Paul reviews Robert Eggers' second feature length film after its premiere at the Cannes Film Festival.

You’ve had a hard day at work. You’ve been shoveling coal into the smug mouth of a furnace, barely clothed as the hairs on your chest are singed by the flame that pays your wages. You maintain a lighthouse. Shrugging out of clothing depressed by your increasingly contorted but toned frame, you return to a lobster cooked by your partner, an older man and drunken confidant. It tastes like shit. If there was a log book of past bickers, the lobster feud would perhaps be italicized as more of an event than usual. A bearded and dismayed Thomas Wake (Willem Dafoe) rises in anger at the seafood slight, launching into a Zeus-like monologue that promises to place a curse on your very existence.
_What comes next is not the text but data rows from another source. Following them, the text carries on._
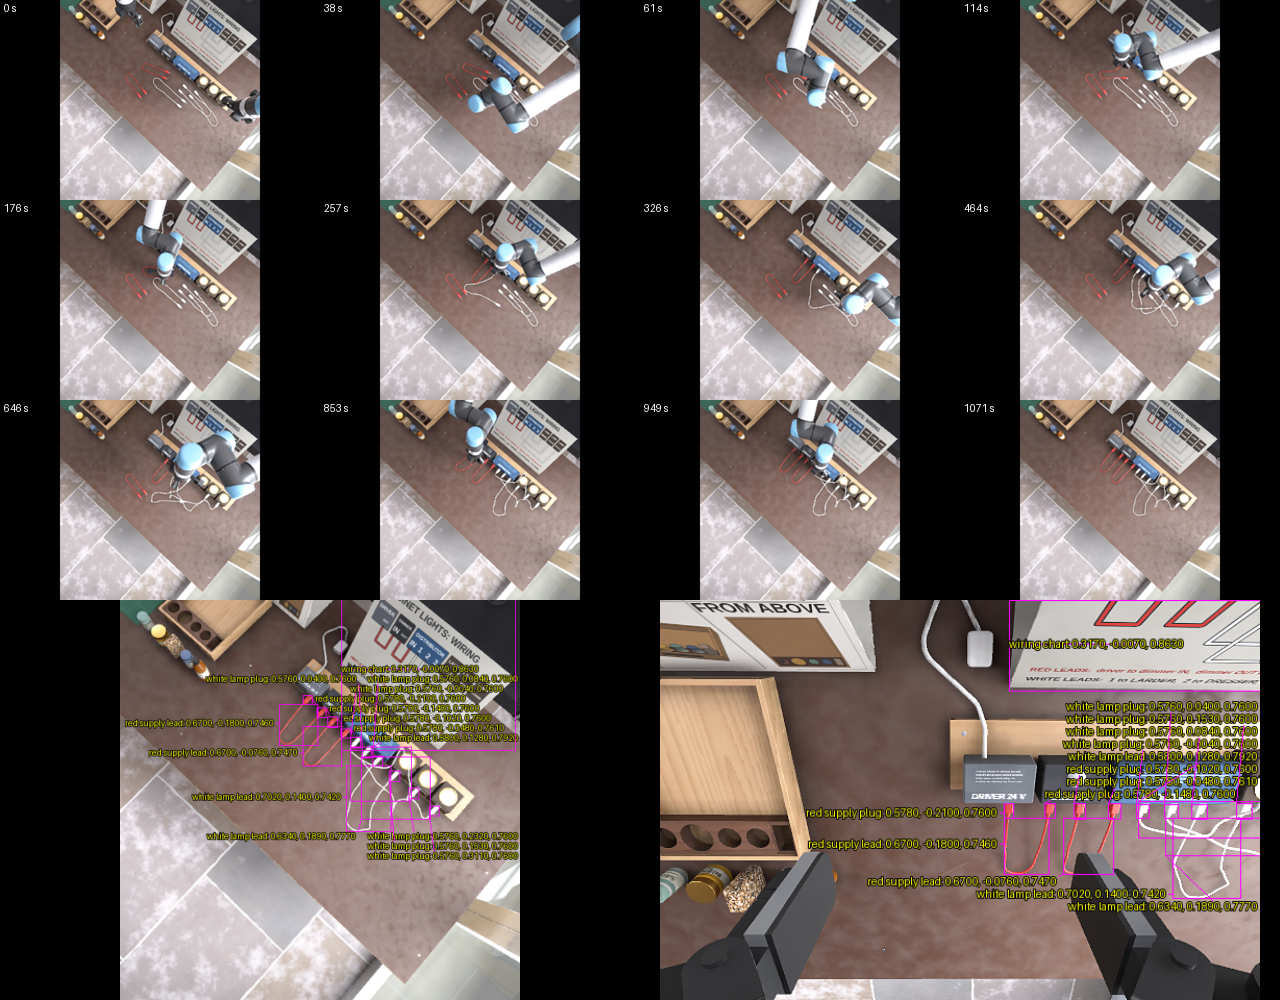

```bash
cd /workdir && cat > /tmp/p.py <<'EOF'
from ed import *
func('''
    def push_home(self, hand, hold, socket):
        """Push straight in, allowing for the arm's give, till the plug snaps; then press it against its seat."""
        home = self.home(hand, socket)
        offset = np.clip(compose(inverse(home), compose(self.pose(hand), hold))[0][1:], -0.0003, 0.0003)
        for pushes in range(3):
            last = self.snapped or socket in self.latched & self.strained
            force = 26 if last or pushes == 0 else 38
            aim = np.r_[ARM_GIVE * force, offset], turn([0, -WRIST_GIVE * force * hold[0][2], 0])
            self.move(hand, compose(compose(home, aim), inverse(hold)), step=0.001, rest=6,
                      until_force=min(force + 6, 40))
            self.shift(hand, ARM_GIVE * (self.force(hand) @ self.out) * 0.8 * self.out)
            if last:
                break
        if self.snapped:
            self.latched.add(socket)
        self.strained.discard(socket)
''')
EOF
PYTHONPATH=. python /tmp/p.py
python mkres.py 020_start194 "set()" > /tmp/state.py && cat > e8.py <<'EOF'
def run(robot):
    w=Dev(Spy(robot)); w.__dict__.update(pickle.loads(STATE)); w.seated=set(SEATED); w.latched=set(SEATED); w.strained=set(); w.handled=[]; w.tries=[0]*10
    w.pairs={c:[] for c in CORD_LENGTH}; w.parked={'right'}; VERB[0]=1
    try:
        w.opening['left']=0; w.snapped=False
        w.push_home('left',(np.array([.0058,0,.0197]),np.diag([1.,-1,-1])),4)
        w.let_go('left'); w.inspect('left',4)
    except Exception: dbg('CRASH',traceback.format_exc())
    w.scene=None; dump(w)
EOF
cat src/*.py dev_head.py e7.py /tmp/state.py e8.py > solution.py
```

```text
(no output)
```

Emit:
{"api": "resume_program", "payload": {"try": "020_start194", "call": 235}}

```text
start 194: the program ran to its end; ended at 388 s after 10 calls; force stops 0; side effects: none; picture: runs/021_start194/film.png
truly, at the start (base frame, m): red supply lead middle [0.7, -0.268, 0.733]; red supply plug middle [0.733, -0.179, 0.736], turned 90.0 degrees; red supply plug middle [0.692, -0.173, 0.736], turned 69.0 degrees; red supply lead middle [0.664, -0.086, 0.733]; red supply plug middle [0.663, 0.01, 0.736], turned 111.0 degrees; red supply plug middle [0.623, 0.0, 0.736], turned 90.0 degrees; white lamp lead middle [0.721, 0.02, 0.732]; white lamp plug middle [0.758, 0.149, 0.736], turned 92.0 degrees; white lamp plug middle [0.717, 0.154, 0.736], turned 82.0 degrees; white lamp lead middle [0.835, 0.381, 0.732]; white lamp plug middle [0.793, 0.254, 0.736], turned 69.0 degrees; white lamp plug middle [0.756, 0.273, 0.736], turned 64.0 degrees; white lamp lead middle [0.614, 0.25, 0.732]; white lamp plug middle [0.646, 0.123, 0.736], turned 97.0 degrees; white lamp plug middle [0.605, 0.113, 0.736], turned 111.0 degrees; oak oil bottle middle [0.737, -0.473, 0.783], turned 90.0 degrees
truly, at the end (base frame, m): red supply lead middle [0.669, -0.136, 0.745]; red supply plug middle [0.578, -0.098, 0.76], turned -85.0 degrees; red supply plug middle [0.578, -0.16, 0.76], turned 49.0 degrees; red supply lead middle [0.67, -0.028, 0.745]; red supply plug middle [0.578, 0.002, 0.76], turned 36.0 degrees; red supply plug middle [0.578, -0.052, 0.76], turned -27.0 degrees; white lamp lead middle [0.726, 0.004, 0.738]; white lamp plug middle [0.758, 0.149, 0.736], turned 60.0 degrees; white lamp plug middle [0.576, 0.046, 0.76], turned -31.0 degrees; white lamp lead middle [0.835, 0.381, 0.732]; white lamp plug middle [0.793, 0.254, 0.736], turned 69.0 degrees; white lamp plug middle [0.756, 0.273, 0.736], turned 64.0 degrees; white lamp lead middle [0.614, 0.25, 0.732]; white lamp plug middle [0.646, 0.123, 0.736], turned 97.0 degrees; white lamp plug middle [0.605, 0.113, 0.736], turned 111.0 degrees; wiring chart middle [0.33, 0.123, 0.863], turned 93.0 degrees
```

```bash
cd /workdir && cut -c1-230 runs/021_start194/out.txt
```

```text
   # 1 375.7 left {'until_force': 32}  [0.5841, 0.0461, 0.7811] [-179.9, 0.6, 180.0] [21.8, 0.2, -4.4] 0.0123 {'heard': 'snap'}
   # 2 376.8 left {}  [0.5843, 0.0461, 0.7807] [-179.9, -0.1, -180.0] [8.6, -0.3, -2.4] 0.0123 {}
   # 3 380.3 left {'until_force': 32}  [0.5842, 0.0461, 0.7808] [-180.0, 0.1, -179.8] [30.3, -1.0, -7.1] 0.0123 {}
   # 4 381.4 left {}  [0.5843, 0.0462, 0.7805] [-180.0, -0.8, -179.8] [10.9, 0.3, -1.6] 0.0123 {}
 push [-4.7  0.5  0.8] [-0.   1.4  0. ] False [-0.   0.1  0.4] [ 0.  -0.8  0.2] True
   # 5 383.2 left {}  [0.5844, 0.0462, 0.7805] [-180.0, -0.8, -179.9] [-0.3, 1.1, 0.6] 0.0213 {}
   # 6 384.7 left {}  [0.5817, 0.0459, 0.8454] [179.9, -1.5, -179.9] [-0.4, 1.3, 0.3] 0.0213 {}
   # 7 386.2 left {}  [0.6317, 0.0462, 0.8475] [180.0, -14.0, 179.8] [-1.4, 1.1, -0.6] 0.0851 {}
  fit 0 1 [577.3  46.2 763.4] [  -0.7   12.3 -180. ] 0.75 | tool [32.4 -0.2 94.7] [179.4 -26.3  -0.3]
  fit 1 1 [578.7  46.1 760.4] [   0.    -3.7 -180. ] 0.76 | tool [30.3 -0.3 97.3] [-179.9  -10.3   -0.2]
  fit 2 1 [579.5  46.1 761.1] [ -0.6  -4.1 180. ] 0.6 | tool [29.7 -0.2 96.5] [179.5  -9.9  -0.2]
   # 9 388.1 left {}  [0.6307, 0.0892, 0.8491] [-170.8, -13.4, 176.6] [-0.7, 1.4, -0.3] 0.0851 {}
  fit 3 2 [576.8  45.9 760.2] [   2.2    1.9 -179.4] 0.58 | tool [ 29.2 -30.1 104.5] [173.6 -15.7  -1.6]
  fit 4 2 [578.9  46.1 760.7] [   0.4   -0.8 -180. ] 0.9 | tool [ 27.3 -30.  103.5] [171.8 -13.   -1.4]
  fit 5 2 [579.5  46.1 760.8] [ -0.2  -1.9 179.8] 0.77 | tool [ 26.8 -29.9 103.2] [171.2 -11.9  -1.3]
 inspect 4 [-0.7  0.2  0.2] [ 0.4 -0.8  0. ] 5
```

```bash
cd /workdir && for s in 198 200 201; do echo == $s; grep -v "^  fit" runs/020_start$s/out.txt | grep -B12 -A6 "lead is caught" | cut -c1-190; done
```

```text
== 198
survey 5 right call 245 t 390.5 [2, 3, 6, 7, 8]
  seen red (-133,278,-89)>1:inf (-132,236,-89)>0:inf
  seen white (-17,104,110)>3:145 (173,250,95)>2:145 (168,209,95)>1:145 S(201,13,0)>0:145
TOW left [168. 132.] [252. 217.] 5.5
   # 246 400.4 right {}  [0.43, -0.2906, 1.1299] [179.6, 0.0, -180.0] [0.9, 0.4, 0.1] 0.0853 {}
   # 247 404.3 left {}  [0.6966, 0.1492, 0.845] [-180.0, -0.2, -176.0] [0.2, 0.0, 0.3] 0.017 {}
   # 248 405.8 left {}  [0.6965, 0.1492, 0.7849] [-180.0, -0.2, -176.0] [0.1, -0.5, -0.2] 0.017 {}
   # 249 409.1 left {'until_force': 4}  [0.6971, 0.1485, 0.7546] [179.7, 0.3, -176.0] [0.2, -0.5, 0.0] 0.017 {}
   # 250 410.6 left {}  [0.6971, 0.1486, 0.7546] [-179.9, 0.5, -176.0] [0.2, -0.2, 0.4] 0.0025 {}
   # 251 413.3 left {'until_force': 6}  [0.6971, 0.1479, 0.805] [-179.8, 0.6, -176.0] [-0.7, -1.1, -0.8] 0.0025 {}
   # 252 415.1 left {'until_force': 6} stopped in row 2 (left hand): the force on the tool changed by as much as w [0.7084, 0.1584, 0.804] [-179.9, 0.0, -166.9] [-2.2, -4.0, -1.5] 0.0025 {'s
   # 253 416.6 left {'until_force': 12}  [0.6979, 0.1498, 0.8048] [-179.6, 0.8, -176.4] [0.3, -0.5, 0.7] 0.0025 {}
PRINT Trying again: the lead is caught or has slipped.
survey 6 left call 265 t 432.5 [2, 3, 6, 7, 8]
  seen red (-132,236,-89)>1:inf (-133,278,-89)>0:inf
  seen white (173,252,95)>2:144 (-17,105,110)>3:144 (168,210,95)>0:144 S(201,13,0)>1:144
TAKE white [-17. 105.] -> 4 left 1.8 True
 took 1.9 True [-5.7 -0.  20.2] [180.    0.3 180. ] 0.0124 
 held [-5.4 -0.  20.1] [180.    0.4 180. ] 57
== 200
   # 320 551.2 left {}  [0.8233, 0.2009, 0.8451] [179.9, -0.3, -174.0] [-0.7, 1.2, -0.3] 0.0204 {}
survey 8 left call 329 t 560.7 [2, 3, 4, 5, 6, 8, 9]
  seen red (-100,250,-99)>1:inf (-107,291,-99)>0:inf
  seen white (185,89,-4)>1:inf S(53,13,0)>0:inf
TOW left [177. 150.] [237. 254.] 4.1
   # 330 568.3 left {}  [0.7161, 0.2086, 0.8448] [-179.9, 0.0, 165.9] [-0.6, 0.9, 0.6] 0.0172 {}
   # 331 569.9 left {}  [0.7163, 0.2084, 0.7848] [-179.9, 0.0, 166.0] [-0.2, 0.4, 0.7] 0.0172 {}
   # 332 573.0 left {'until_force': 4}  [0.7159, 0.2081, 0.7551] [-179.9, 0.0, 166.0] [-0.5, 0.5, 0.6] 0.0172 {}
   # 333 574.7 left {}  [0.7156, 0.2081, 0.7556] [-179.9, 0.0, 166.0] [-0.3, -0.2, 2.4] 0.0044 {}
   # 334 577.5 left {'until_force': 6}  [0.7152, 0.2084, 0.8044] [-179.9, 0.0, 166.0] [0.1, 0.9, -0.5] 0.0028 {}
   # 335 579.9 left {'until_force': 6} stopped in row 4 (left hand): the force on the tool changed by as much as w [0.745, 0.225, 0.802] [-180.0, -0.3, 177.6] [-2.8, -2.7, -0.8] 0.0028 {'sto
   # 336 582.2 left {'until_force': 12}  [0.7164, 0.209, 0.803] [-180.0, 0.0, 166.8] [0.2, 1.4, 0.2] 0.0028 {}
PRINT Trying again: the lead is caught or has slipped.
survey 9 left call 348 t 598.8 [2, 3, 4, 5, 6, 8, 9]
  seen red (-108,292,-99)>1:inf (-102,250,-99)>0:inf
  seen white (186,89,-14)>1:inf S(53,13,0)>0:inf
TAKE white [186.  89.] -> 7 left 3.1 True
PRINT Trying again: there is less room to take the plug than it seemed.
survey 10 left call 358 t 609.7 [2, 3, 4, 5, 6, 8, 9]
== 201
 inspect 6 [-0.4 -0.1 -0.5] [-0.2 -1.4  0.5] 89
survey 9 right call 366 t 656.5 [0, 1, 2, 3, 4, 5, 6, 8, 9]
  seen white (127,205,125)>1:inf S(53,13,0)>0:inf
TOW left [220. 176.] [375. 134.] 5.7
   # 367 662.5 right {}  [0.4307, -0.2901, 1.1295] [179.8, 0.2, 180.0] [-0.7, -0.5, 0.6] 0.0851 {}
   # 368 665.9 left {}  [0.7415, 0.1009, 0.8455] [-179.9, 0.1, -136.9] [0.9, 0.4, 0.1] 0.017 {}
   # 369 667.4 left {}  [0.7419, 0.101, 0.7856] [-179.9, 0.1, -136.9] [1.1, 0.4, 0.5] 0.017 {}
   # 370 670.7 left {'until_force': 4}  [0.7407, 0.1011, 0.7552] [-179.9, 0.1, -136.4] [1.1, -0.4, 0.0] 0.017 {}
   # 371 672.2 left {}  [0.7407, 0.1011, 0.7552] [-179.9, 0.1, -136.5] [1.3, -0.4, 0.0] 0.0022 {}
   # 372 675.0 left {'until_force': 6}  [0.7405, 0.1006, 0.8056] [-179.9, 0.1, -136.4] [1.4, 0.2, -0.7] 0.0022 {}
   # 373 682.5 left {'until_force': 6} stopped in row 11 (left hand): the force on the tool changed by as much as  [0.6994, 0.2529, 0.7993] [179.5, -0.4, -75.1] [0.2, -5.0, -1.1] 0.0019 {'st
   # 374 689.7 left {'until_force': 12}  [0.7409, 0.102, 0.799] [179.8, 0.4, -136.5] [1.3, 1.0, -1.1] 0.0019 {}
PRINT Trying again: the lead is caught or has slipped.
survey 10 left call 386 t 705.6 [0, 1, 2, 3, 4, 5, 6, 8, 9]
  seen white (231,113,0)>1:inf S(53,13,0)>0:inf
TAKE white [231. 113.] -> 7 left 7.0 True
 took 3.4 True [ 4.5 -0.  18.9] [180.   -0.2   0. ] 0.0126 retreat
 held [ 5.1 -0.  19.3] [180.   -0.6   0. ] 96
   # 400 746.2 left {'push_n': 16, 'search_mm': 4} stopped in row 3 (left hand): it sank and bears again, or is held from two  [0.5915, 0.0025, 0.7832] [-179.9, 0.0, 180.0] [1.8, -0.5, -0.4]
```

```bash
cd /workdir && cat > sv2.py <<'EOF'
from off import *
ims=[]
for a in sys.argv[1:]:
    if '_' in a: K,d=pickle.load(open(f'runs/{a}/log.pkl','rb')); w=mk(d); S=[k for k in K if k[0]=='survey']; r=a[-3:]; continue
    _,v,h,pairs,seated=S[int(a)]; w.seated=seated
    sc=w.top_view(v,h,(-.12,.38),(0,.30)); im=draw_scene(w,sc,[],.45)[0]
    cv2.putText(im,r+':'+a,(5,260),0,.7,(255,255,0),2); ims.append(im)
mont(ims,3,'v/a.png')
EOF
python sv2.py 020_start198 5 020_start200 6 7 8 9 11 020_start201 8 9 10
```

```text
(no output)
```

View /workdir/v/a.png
The Lighthouse (2019) – source: A24

Welcome to Robert Eggers’ second feature length film, The Lighthouse. Equal parts cabin fever dark comedy and folk horror, The Lighthouse centers around Robert Pattinson’s Ephraim Winslow and Dafoe’s Thomas Wake. Just as the dialogue in Eggers’ The Witch, they speak in an early modern form of English – Winslow and Wake volley off insults and secrets in a crusty sea-dog English akin to a demonic Mr. Krabs. Dialogue jogs along like a fiddle with rusty strings, interrupted by Mark Korven’s creeping score and the ever-present moan of the lighthouse itself. A sound intended to warn sailors of the treacherous rocks nearby, the lighthouse horn also acts as a haunting motif in the impeccable sound mixing of the film, warning the audience about something that cannot be spoken.
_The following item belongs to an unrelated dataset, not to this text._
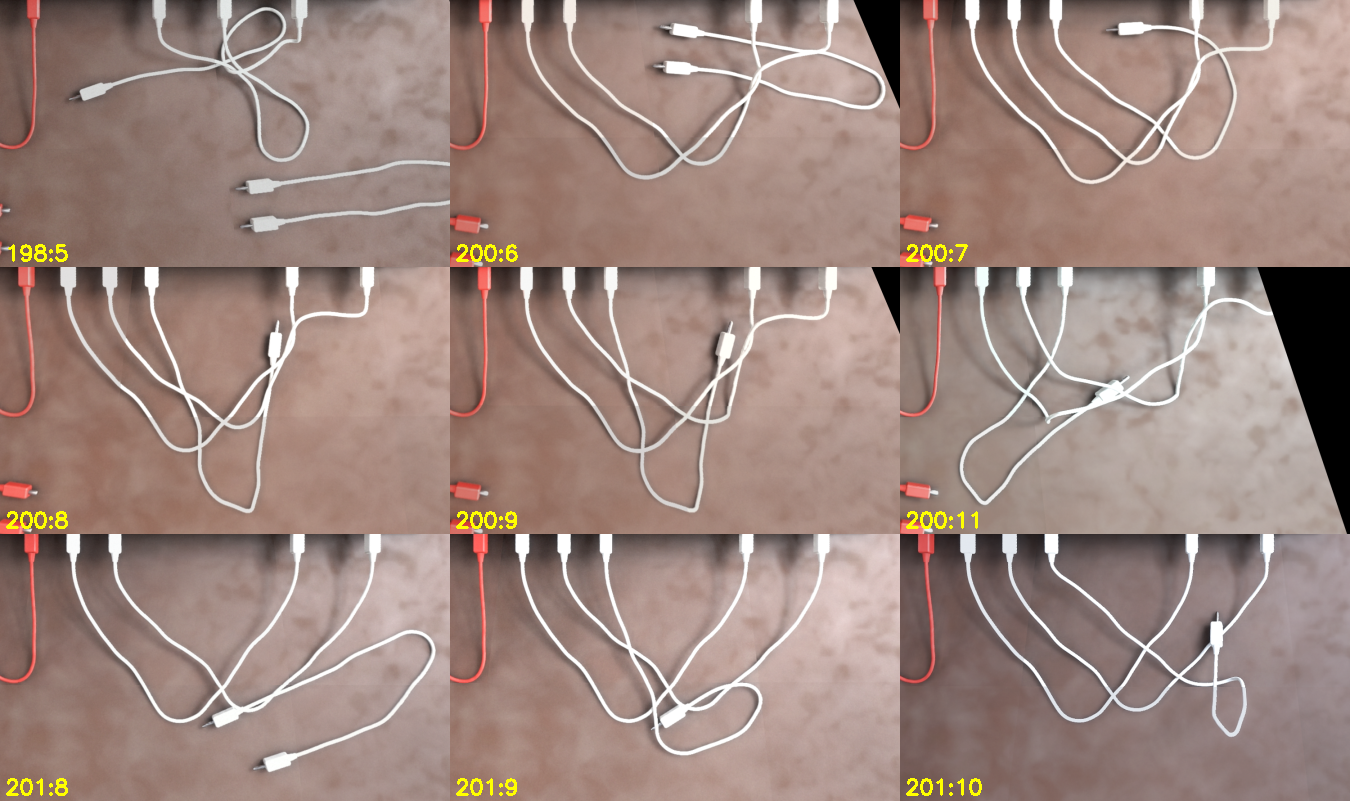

Visually, The Lighthouse plays out in a 1.19:1 aspect ratio with a black-and-white hue, as if the film itself had been coated with the same coal dust that seeps into the stressed physiques of its two leads. As the story rolls towards its conclusion with the gusto of a crashing wave, the moving image throws the idea of a reliable narrative further out to sea. Inverting colors and distorting sound as if the lighthouse was a black hole, crushing its inhabitants between what is and what has been. Winslow and Wake cannot cope with either idea. As such the lighthouse acts as a fatal limbo, silently massaging the anxieties of its keepers to the point of paranoia, drunken hysteria and madness.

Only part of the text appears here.